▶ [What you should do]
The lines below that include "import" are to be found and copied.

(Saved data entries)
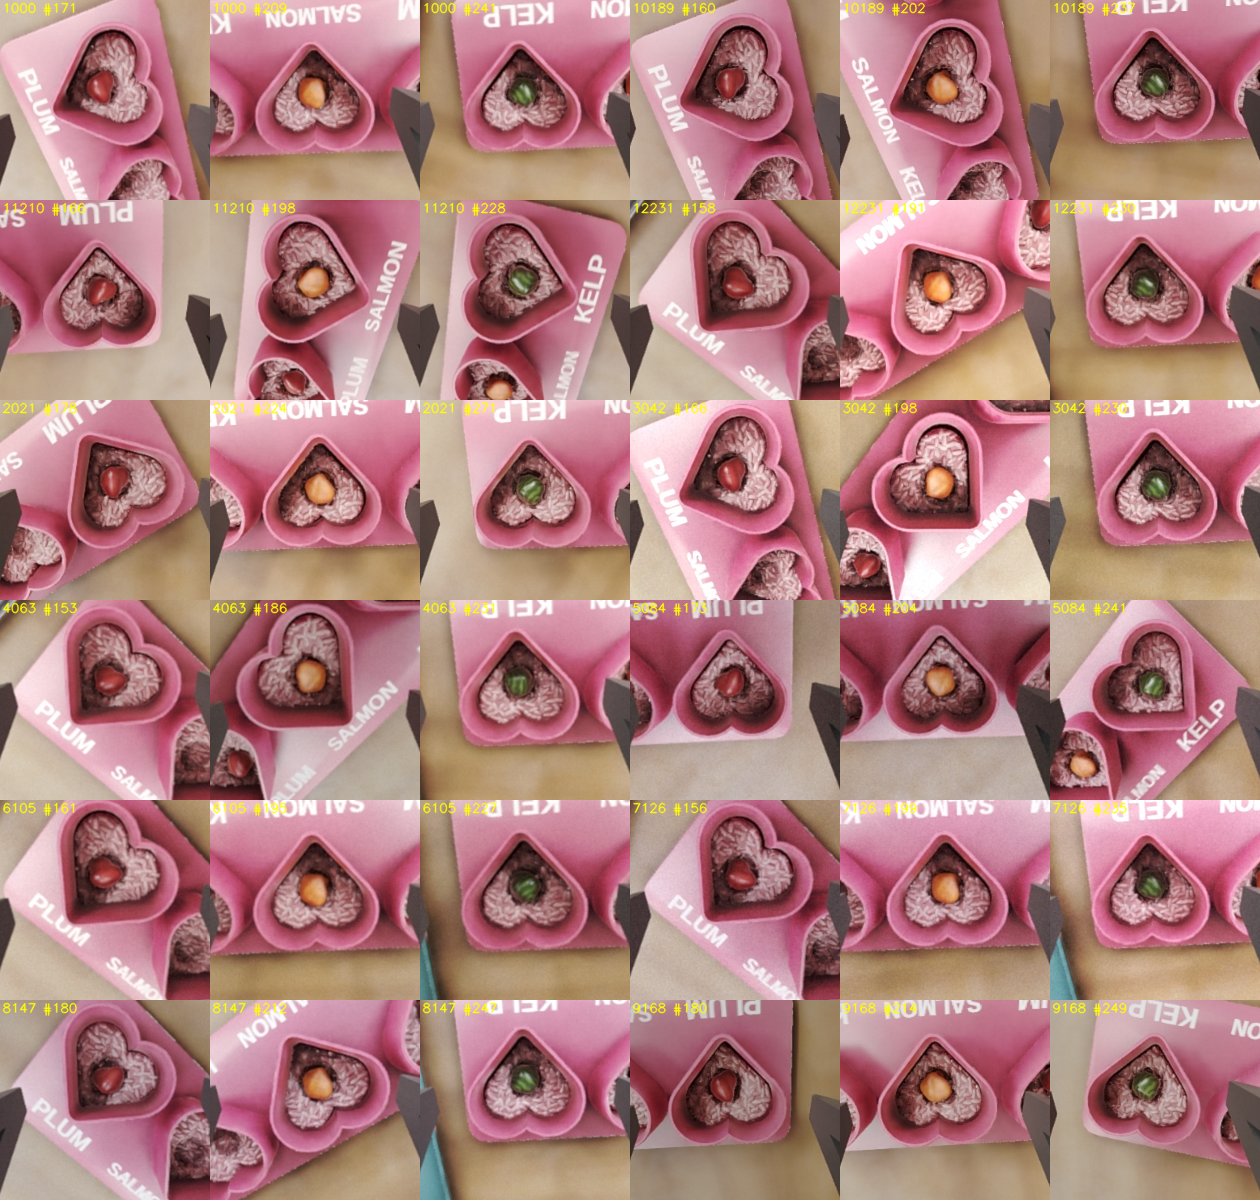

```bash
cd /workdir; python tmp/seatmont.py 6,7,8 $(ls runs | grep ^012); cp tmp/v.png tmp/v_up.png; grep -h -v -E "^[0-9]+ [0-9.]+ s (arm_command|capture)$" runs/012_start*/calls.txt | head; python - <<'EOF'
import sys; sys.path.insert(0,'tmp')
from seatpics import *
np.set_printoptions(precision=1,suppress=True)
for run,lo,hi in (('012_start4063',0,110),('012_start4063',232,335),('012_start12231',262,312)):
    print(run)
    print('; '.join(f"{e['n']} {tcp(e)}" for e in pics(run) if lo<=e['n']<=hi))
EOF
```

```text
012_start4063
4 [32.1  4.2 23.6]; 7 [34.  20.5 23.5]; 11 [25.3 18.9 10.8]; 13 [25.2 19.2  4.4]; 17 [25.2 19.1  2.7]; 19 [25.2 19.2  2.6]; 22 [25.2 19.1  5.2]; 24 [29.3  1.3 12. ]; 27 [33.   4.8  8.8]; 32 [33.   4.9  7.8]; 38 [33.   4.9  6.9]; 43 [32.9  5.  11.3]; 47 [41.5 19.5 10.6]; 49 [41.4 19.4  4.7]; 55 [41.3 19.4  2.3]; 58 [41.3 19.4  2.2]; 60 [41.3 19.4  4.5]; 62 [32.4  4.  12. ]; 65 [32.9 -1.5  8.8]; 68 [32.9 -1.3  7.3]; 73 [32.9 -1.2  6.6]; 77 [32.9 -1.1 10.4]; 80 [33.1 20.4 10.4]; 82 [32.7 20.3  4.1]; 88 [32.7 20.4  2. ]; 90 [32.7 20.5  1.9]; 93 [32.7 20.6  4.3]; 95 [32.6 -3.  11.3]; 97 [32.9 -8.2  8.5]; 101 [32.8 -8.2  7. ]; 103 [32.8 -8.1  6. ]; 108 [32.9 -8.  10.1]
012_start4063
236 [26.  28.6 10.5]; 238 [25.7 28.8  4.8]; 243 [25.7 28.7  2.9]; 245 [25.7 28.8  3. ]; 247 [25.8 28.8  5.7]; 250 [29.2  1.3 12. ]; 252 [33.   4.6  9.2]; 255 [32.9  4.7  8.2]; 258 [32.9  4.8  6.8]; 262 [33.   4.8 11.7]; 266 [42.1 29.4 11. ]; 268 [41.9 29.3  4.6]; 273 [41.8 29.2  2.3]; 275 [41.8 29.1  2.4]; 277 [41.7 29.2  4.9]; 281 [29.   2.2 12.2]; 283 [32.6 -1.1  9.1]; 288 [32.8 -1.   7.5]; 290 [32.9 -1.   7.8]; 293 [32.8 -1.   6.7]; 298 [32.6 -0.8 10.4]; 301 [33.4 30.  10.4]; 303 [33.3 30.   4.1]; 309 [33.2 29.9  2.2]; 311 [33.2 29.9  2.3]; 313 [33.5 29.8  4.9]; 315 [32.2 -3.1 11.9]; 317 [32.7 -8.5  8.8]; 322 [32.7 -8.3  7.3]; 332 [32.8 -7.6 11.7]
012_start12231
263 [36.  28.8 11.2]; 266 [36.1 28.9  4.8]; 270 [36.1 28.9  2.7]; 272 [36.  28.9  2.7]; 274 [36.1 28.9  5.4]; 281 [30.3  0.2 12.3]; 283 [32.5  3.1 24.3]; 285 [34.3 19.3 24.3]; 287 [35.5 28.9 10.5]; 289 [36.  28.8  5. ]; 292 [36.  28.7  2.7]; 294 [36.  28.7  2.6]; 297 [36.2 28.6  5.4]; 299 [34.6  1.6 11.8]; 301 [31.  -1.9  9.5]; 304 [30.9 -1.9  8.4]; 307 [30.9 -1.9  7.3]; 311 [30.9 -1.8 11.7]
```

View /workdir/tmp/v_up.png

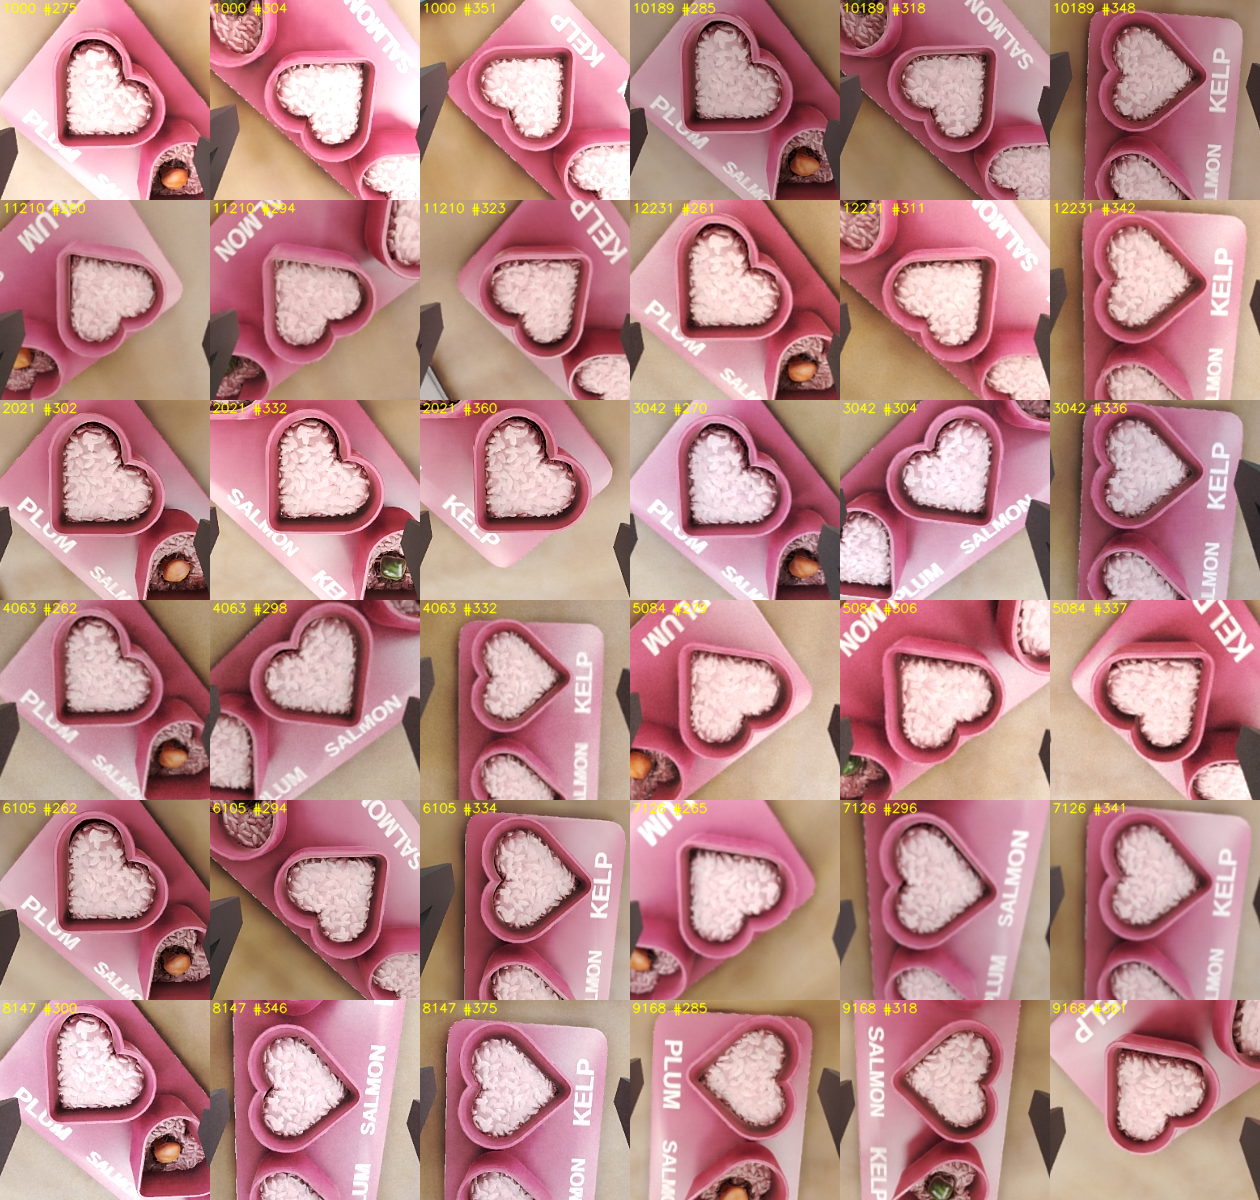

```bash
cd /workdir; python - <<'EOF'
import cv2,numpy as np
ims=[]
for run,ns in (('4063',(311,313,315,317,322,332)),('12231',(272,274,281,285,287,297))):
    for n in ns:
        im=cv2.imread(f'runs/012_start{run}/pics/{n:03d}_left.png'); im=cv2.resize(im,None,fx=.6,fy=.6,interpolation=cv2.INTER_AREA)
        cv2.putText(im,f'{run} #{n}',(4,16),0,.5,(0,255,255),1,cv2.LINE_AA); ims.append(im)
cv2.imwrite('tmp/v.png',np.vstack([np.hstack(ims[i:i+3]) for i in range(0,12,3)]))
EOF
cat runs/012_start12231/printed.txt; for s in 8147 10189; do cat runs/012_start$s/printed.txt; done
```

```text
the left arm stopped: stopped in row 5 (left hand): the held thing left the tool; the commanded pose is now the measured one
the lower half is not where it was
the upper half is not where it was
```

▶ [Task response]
import sys; sys.path.insert(0,'tmp')
from seatpics import *
import cv2,numpy as np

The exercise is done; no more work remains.